2. Everyone else feels like they're only pretending to be an artist too!

Apparently a lot of artists feel this way, and I definitely do. I know exactly how I make things, and how much of it is unplanned, accidental, happy mistakes. We doubt our credentials. We compare ourself to people we admire, and we don't think we measure up. But really there is no such thing as "pretending to make art", if you're expressing yourself artistically, and making the best art you know how, you are making art, and you are an artist.

Seriously what the hell Jeannie. Stop all of this tremendous work. 
3. The artists you look up to are not actually magical creatures who easily make masterpieces.

I am definitely guilty of thinking that these people who make the art I have pinned to my illustration board, or my artist friends who I admire so much, are secretly magic. I mean I don't really think they're magic because I don't believe in magic, but I definitely don't picture them as mortal beings slaving away, making mistakes, deleting their mistakes, revising, hating their work, feeling exhausted. I picture them in beautiful studios with charmed lives where every brush stroke is an act of genius and they know all the answers before they even begin. I just picture their successes, not their struggles. But as described in Art & Fear, "Art is made by ordinary people", and in fact ordinary people are the ideal artist because great art needs to include warts and flaws and happy mistakes. If a perfect person made perfect art, why would I care about that? And guess what? I'm an ordinary person, and can therefore make art just like all of my wildly talented friends, like Jeannie Phan and Noreen Rana.
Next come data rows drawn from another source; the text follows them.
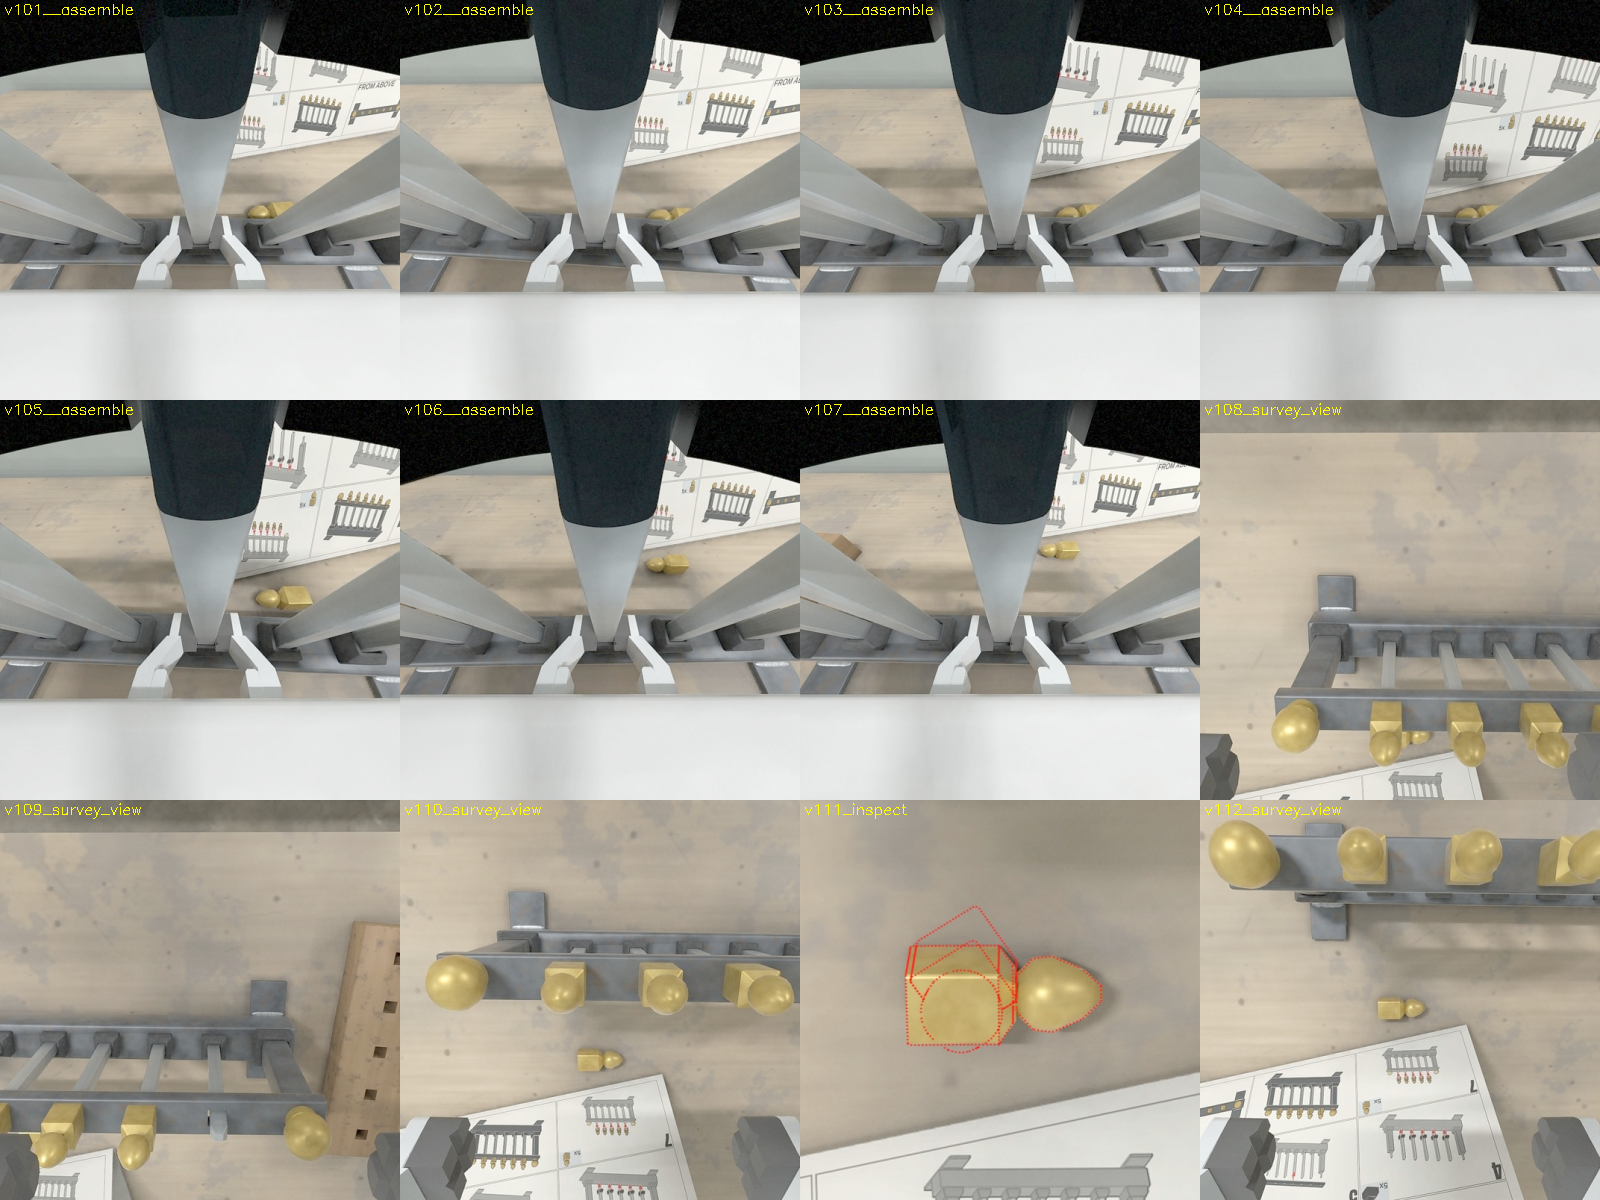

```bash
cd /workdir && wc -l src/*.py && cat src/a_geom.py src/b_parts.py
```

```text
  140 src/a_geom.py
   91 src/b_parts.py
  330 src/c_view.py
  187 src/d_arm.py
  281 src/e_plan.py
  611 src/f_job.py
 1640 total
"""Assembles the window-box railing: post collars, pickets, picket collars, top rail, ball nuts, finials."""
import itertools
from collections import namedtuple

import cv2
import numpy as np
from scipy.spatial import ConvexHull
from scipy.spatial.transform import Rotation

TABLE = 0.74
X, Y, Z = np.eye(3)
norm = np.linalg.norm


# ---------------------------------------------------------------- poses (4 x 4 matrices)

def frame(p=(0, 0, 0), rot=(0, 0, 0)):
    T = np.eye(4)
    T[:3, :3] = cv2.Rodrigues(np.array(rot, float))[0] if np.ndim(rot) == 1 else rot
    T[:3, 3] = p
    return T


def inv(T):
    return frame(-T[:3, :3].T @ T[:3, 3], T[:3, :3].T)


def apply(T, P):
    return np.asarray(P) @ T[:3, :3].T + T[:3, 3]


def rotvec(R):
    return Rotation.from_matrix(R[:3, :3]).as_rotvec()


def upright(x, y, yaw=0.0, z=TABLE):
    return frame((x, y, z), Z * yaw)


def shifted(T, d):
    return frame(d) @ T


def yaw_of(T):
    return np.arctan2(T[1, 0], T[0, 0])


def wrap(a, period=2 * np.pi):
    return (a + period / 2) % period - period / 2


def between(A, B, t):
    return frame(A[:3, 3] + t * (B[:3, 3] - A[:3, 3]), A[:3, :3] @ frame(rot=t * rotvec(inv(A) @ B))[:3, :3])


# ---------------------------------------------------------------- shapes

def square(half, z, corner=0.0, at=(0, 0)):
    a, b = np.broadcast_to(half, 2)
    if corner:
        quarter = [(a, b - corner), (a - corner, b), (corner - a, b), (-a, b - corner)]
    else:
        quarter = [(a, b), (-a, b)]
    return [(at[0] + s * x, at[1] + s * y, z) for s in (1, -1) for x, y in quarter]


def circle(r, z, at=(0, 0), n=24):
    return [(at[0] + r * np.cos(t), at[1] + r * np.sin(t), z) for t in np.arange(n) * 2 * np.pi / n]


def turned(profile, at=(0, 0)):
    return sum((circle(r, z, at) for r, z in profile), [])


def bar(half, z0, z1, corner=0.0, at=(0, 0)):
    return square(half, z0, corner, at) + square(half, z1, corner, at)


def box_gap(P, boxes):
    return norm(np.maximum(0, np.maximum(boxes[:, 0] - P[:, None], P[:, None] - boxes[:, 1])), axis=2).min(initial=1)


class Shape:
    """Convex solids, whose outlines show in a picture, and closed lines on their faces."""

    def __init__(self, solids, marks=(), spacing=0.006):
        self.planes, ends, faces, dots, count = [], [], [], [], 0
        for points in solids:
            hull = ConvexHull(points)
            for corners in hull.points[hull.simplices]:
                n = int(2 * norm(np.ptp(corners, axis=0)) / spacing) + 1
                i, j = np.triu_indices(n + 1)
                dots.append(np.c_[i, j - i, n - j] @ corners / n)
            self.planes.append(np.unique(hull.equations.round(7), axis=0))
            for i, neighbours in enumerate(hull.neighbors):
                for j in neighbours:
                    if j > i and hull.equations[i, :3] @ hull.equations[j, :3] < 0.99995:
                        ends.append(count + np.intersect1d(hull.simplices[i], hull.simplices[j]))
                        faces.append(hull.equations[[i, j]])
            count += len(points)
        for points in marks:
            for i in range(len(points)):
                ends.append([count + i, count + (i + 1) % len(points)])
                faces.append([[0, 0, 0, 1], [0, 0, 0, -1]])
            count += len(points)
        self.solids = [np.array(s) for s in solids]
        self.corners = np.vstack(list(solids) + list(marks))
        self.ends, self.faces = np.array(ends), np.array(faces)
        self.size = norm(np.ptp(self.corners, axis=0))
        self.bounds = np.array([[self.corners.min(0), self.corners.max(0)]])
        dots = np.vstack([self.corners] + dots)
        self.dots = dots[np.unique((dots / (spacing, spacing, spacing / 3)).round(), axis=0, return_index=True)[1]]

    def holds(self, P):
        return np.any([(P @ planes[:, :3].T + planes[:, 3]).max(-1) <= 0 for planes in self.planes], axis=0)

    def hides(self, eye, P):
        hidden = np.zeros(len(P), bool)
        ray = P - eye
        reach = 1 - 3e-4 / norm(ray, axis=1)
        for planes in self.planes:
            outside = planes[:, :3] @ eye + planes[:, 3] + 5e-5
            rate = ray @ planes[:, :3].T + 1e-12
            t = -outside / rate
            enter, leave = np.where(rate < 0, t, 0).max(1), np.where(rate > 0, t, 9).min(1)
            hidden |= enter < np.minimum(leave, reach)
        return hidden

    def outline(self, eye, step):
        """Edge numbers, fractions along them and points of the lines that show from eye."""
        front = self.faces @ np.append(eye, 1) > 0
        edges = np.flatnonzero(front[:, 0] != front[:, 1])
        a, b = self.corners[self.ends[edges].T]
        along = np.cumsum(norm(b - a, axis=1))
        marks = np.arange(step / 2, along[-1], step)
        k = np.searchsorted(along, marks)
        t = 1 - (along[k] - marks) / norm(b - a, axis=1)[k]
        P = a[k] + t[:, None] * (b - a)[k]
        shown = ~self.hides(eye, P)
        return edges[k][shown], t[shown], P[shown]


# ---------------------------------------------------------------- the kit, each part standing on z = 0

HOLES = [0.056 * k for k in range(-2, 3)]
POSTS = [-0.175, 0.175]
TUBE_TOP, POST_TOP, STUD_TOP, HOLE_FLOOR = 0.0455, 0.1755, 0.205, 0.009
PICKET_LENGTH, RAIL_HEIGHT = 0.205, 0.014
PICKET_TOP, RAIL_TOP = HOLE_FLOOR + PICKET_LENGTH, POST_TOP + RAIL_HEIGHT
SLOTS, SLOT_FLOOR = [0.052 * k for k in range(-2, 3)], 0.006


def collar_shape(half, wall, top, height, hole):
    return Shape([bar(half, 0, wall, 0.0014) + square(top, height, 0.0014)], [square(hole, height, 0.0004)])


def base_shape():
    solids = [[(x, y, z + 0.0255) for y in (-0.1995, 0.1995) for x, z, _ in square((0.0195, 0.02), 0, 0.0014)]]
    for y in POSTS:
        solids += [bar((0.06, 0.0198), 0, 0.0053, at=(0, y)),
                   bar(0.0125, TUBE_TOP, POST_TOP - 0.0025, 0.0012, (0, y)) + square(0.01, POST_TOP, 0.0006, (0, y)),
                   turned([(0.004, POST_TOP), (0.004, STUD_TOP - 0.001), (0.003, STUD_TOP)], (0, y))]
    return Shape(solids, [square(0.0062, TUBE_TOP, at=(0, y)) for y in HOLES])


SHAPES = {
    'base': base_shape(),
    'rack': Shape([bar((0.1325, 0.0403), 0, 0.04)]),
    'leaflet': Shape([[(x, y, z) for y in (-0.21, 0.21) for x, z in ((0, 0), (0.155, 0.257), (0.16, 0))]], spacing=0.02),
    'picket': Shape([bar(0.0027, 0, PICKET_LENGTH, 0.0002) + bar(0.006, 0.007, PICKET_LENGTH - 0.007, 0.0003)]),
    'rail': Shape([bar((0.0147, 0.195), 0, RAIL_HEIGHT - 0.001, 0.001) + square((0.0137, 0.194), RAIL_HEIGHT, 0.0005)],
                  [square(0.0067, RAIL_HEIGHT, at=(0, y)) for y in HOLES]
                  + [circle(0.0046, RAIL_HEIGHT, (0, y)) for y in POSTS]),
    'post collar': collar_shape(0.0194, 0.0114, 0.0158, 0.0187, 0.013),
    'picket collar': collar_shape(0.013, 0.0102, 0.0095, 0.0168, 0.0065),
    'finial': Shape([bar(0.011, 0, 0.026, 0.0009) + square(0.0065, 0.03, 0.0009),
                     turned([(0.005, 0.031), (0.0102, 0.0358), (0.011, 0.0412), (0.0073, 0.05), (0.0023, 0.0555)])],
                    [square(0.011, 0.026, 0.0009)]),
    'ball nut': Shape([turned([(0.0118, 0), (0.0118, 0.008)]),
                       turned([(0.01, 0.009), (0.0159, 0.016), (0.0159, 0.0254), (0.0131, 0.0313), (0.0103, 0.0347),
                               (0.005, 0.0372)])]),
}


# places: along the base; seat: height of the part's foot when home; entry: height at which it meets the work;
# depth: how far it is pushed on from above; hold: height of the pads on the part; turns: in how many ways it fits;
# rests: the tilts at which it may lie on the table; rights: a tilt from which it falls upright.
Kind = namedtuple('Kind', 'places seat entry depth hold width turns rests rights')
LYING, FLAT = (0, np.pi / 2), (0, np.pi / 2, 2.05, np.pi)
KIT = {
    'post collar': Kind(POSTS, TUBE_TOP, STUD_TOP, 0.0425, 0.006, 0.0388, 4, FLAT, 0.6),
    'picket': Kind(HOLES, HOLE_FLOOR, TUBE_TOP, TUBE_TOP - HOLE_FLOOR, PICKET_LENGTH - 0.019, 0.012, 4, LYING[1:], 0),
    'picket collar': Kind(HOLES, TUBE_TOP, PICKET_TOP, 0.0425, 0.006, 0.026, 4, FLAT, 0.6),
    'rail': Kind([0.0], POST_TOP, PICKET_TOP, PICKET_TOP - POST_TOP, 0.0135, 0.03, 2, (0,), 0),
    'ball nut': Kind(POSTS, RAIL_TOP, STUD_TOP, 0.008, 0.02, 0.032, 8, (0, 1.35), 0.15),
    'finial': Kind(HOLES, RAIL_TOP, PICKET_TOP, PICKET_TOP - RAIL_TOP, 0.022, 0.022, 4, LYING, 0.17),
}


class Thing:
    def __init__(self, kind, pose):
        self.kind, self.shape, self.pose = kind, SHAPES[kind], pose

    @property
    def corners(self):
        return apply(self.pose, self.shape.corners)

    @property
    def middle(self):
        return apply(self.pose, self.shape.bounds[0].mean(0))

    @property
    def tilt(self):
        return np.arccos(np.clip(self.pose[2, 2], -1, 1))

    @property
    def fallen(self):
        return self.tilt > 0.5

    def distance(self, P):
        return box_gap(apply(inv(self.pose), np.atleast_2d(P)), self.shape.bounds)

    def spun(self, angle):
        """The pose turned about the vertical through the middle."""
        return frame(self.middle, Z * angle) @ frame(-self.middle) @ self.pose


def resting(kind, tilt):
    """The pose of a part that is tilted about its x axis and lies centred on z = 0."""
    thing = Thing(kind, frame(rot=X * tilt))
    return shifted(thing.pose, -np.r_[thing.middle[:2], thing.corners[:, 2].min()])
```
4. Striving for perfection is dumb and harmful to your work.

Making mistakes is really scary. But it is important for artistic growth. If you try to avoid making mistakes, you will either stop making art, because if you aren't making anything there is no way you can mess it up, or you will stick to things you know you can do really well, and never challenge yourself. This is bad. Your mistakes show you what you need to improve on in your next piece. They are helpful and awesome, and being perfect is probably overrated and boring anyway.